The celebrity casting generally works, although there’s no reason for Jude Law to show up as Errol Flynn except to have another name, both in the cast list and the character list.  Alan Alda is great fun as the corrupt Senator Brewster, as is Alec Baldwin, in growly villain mode as Brewster’s puppet master, Juan Trippe of Pan-Am, who wants to drive Hughes’ TWA out of business.  Ian Holm does an amusing turn as a professor Hughes impulsively hires to provide weather forecasts (and impromptu measurements of actresses’ cleavage).  Best of the lot, though, is Cate Blanchett as Katherine Hepburn.  I had my reservations – Hepburn is a fellow Bryn Mawr alumna, and I admire her greatly, and Blanchett doesn’t look the least bit like her.  Nevertheless, Blanchett superbly captures her spark and her wit (though she makes her perhaps too much of a chatterbox, albeit a brainy one).

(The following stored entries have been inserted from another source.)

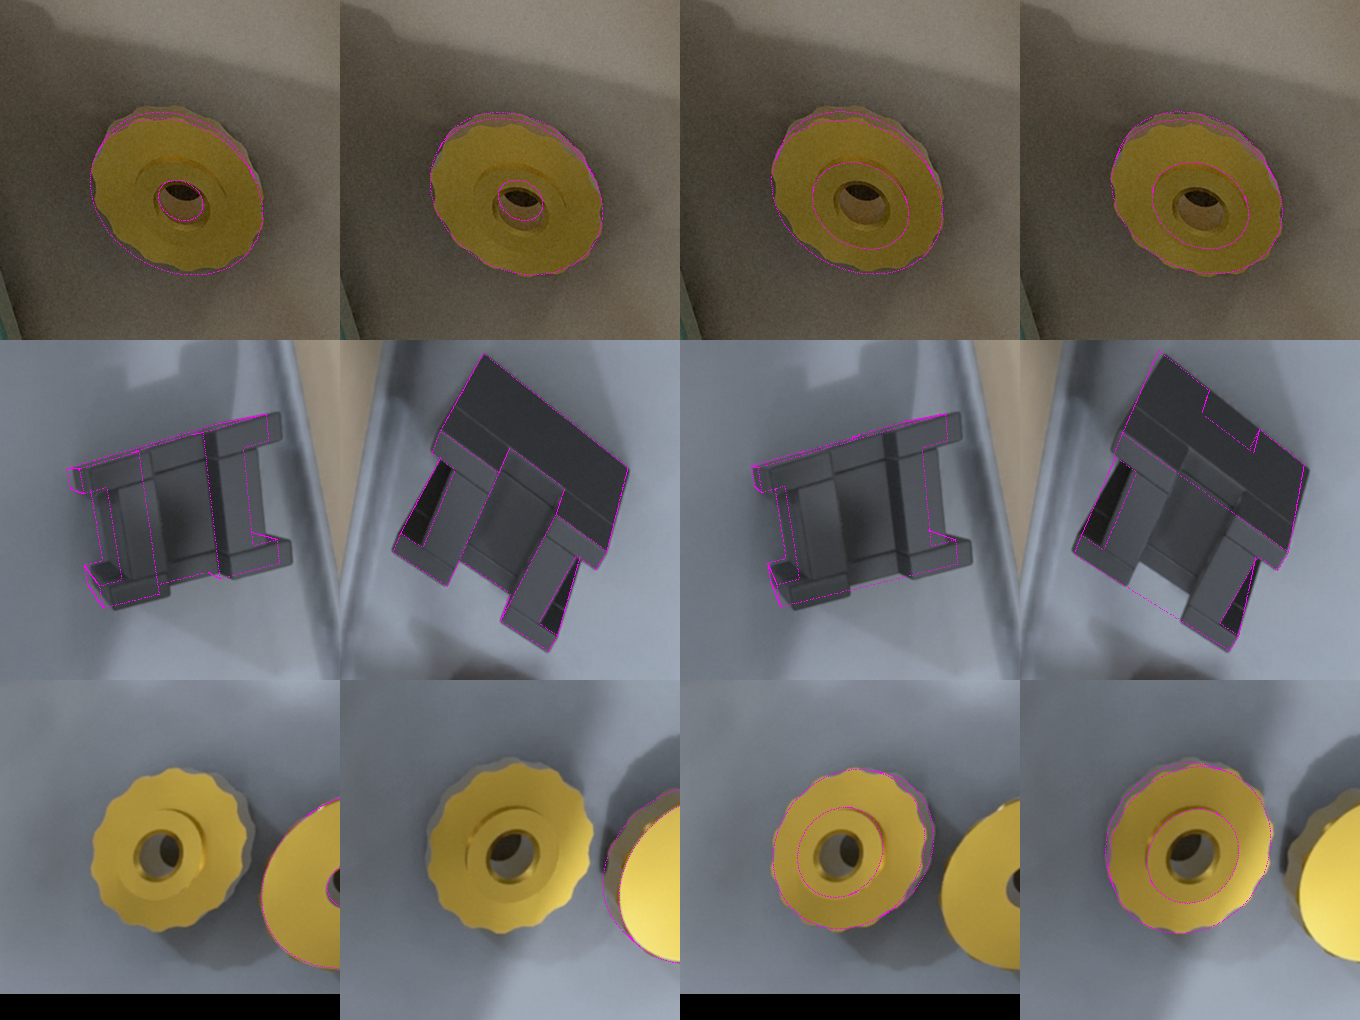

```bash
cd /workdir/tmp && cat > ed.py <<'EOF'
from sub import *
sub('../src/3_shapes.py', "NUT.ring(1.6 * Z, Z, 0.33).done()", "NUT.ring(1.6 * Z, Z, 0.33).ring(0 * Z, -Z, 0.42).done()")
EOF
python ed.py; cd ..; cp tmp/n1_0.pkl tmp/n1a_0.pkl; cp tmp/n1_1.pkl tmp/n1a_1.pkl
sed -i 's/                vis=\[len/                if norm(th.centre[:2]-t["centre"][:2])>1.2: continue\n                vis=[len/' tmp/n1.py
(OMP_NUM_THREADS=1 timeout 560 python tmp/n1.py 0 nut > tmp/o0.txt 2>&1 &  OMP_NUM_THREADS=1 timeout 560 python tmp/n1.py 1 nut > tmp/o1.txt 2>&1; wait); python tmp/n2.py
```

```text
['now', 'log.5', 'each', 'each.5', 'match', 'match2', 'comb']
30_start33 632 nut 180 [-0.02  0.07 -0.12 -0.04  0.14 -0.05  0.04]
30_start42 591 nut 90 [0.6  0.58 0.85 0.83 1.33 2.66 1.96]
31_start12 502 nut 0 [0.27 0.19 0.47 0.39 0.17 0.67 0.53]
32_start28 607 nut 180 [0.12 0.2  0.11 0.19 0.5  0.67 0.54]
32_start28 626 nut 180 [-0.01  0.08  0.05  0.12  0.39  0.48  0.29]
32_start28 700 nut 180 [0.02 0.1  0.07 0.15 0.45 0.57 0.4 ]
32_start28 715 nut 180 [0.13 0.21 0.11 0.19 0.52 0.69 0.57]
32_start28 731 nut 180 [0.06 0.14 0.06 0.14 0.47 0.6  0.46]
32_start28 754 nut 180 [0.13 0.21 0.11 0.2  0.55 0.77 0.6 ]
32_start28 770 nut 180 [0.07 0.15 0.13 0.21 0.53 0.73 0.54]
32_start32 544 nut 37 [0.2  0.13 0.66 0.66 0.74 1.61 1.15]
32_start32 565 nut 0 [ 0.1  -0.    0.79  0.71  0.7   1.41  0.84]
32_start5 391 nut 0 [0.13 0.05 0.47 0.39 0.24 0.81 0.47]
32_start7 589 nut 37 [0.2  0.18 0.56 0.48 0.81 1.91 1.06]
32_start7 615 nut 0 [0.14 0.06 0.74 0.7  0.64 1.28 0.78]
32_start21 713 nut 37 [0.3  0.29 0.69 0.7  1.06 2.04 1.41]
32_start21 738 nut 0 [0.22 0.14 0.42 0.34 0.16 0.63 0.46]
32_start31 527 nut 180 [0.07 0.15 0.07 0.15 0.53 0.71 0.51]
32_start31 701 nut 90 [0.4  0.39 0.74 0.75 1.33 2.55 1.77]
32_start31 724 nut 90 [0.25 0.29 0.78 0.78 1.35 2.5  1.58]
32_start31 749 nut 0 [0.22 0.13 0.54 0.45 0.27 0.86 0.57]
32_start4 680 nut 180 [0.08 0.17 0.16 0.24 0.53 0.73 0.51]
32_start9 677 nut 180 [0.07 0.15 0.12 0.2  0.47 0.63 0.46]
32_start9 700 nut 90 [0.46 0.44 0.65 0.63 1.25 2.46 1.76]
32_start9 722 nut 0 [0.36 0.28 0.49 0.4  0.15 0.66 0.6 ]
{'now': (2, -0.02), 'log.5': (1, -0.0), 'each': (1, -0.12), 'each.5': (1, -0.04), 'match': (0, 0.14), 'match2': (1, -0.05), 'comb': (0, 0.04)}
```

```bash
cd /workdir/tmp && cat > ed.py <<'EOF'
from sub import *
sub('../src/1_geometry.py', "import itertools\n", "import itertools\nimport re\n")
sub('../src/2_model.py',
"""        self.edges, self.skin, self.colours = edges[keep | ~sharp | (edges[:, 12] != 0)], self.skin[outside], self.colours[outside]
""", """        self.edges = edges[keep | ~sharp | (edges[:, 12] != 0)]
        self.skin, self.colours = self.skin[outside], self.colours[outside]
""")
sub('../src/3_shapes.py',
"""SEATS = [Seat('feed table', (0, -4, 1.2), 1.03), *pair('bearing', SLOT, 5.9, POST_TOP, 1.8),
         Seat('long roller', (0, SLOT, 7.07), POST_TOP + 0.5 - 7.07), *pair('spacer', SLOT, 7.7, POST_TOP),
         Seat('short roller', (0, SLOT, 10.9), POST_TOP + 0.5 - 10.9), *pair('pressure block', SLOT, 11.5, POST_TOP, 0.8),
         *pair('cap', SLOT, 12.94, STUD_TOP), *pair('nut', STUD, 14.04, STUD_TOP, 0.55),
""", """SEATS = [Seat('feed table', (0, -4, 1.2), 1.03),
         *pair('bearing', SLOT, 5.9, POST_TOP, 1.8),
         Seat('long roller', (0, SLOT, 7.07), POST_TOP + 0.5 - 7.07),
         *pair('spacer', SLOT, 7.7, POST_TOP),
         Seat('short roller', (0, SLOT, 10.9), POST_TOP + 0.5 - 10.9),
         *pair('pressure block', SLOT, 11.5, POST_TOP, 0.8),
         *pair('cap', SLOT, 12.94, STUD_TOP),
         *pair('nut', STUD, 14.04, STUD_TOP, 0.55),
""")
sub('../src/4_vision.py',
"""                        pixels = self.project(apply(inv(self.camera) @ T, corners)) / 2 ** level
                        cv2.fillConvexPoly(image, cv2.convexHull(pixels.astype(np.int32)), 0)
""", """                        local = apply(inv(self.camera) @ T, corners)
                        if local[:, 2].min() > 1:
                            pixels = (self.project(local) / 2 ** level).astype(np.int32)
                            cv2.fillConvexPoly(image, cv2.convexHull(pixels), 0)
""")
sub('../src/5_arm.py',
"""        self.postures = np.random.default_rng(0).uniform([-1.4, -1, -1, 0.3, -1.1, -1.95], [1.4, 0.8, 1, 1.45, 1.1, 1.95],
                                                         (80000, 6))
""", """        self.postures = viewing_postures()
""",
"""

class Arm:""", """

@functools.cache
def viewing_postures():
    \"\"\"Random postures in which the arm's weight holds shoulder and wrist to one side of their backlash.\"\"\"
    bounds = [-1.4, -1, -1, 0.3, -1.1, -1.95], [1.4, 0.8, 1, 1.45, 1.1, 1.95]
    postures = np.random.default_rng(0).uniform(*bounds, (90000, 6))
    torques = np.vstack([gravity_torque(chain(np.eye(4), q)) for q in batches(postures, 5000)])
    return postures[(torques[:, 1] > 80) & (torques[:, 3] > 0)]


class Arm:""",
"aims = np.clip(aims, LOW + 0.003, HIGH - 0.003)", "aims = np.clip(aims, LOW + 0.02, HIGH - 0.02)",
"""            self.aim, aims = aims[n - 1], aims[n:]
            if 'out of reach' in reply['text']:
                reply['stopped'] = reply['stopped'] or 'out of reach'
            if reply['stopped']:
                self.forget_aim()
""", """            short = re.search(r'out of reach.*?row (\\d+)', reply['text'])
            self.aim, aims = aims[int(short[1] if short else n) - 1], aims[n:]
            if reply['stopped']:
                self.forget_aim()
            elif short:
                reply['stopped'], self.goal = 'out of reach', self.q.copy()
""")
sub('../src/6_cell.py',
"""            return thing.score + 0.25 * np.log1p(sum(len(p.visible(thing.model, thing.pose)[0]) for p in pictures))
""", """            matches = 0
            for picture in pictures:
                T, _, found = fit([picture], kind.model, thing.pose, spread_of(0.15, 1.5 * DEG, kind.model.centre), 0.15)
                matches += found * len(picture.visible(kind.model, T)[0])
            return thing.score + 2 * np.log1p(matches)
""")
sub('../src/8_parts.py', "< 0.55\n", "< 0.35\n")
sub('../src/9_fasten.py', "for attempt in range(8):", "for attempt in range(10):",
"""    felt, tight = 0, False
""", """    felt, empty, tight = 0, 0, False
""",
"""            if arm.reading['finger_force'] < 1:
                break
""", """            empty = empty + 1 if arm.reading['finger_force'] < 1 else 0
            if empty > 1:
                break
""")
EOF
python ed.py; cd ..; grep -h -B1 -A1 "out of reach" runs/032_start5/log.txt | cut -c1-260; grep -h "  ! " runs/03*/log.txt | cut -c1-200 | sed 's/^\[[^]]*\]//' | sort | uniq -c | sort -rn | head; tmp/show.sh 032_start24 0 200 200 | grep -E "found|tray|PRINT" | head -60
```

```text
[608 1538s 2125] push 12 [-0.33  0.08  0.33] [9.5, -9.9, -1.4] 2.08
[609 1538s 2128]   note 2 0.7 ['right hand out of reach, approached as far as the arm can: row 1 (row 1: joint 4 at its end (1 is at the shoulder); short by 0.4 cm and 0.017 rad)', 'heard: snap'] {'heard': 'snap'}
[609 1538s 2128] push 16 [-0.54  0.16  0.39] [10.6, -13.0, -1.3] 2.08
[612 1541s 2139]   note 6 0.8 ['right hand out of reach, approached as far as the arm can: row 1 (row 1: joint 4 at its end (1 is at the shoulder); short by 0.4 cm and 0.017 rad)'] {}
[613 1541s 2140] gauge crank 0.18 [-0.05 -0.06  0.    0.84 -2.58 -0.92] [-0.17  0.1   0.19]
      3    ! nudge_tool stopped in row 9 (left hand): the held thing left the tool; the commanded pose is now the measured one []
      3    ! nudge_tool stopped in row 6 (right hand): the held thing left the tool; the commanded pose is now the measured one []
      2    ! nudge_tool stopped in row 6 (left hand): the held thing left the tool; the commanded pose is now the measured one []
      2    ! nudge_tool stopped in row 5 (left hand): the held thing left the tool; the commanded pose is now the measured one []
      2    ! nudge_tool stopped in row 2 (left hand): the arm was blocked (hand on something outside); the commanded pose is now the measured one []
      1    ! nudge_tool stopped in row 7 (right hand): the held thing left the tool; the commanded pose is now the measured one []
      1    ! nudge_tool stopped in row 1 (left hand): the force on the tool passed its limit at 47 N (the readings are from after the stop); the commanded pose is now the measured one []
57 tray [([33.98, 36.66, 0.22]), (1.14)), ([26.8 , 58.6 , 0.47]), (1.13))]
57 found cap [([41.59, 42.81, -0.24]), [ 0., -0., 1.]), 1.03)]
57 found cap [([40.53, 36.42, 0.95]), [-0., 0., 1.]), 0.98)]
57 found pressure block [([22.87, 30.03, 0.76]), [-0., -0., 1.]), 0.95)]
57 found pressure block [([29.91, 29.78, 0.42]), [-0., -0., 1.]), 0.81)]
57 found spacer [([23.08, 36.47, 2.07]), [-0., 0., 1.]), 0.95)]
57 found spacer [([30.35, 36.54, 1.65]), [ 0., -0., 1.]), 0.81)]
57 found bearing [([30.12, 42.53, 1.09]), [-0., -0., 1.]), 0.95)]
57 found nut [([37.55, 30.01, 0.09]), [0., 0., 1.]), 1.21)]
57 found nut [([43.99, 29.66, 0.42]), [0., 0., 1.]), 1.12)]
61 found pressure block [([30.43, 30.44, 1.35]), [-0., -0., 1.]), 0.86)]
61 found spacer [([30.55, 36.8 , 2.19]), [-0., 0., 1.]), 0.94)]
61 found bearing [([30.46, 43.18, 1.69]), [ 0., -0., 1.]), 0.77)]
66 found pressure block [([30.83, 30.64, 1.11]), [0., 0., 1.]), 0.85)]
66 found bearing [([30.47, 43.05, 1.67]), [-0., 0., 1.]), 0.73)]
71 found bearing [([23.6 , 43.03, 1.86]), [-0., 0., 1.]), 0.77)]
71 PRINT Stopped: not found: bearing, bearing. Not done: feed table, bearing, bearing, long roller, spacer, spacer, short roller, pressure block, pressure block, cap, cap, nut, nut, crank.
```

The film truly takes flight in a few aerial sequences – Hughes manning the camera himself, in the nose of a biplane, to shoot a thrilling dogfight sequence for Hell’s Angels; and his romantic night flight over Los Angeles with Hepburn.  In very different ways, both scenes capture the allure and mystique of flight, and Hughes is more alive in these moments than at any other time.  When he’s on, he’s really on – I’d love to see the original footage of the Congressional hearings in which he defended himself against charges of war profiteering.  In the movie, he’s a cloistered, gibbering, paranoid mess, but he somehow pulls himself together masterfully for the hearings.  I’m curious to see if he really came across so poised.

Hughes’ story is fascinating, and Scorsese and DiCaprio do a marvelous job of bringing this complex, odd figure to life.  I highly recommend it.